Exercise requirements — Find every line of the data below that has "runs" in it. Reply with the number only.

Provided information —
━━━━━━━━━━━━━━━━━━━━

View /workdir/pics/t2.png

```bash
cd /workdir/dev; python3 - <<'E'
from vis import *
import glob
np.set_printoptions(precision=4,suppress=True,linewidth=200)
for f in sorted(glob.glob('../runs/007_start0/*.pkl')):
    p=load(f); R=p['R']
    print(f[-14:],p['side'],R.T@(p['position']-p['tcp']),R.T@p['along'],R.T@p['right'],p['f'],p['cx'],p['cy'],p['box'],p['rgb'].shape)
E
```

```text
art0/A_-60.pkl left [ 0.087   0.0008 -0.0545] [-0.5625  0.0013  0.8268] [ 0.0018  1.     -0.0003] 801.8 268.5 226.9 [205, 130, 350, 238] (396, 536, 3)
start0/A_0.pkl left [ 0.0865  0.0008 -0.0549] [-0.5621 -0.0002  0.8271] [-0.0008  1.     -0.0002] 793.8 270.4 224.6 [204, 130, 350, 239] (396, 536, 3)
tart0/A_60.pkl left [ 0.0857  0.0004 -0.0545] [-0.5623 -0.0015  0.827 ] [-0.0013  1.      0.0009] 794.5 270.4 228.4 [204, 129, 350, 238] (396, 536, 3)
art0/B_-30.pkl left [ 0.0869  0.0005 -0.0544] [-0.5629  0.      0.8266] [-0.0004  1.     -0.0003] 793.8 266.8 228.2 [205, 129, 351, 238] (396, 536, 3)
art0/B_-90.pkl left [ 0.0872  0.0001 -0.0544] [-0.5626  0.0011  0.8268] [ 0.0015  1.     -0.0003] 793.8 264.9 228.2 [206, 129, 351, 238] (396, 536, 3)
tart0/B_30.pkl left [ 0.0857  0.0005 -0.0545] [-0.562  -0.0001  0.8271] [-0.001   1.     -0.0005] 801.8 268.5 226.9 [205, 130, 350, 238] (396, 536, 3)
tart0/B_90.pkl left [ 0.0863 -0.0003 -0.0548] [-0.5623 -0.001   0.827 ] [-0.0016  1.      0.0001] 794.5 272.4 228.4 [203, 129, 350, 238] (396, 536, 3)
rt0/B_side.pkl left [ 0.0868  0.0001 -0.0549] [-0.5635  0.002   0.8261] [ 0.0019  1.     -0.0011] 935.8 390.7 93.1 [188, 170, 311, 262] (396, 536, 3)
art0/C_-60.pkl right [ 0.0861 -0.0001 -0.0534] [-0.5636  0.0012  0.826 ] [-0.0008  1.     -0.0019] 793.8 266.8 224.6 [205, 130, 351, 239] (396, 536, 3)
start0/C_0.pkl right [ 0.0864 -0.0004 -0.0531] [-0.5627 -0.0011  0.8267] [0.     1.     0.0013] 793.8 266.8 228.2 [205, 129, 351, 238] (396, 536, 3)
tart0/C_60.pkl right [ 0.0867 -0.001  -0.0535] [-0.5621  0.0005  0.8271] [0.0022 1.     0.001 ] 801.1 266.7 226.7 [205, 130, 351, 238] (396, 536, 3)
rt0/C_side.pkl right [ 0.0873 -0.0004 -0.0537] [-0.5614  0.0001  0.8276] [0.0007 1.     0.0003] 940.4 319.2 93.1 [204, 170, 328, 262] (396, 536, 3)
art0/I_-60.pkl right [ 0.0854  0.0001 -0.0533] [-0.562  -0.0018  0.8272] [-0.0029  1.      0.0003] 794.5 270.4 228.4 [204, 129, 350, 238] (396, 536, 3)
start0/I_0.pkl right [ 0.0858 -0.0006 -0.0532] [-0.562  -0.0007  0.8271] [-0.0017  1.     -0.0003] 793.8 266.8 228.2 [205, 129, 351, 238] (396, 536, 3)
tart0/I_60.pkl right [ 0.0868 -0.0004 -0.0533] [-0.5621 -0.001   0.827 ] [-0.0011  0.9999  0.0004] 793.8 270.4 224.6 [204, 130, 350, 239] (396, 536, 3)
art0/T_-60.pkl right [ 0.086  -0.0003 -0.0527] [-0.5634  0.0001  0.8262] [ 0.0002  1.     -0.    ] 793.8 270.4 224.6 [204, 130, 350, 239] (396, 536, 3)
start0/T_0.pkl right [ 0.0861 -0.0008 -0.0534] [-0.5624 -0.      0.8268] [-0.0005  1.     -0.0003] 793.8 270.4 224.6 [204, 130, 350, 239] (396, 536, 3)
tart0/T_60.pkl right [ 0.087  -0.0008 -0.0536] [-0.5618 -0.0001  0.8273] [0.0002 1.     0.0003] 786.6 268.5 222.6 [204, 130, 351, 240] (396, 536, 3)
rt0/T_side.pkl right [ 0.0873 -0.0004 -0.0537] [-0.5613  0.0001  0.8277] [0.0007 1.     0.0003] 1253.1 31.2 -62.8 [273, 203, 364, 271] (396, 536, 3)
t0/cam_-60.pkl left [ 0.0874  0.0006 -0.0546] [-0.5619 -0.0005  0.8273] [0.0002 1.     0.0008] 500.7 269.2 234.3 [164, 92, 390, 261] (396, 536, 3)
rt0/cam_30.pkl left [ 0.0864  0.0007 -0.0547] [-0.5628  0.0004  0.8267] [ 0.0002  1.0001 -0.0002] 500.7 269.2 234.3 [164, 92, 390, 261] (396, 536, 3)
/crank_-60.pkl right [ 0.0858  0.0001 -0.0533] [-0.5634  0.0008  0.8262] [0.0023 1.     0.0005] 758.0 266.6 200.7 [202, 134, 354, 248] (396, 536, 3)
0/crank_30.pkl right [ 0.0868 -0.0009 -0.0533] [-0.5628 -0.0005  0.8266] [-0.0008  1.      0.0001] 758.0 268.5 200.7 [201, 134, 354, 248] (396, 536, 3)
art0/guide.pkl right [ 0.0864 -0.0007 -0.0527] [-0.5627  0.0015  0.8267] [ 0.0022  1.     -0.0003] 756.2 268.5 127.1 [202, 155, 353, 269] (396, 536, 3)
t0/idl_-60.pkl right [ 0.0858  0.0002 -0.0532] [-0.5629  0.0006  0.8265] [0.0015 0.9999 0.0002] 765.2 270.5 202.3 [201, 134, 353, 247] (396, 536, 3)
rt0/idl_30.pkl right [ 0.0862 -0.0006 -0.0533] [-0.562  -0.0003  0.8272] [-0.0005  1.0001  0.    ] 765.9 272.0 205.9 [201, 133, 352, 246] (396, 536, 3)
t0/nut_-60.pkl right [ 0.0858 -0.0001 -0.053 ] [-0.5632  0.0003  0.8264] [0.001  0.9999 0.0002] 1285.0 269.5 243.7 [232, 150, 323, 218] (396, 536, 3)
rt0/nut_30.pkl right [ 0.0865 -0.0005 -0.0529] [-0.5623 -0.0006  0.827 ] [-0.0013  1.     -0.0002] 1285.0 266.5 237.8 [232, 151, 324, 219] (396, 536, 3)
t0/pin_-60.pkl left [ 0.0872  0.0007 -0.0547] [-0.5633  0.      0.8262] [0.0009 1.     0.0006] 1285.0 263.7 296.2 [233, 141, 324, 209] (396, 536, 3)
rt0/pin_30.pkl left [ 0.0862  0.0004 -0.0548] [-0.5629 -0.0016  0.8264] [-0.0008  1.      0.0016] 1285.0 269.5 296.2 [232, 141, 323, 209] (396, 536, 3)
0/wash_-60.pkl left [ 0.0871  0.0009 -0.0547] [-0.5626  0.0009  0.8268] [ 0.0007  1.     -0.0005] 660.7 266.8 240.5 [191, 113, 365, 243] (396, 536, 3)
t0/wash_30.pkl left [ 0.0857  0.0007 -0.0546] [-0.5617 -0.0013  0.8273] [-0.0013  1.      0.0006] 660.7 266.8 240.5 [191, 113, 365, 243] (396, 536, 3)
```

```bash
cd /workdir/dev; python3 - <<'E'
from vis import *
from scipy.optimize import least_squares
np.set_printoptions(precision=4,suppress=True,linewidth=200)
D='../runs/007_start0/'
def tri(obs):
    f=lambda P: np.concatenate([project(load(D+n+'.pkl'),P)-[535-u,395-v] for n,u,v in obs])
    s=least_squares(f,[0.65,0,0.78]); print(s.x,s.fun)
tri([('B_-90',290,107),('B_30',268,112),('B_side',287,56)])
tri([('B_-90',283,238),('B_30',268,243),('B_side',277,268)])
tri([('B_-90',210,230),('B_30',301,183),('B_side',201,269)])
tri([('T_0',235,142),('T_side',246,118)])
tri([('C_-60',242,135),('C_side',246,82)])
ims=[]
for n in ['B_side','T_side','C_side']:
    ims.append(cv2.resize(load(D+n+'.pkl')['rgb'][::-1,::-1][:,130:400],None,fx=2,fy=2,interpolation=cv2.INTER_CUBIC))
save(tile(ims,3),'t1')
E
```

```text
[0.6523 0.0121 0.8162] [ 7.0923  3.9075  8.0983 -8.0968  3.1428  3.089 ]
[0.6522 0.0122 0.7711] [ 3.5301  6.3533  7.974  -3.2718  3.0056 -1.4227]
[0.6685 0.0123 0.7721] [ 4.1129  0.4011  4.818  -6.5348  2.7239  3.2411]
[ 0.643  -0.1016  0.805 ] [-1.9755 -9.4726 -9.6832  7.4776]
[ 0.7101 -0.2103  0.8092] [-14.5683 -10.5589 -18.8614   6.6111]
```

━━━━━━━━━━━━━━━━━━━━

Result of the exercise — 2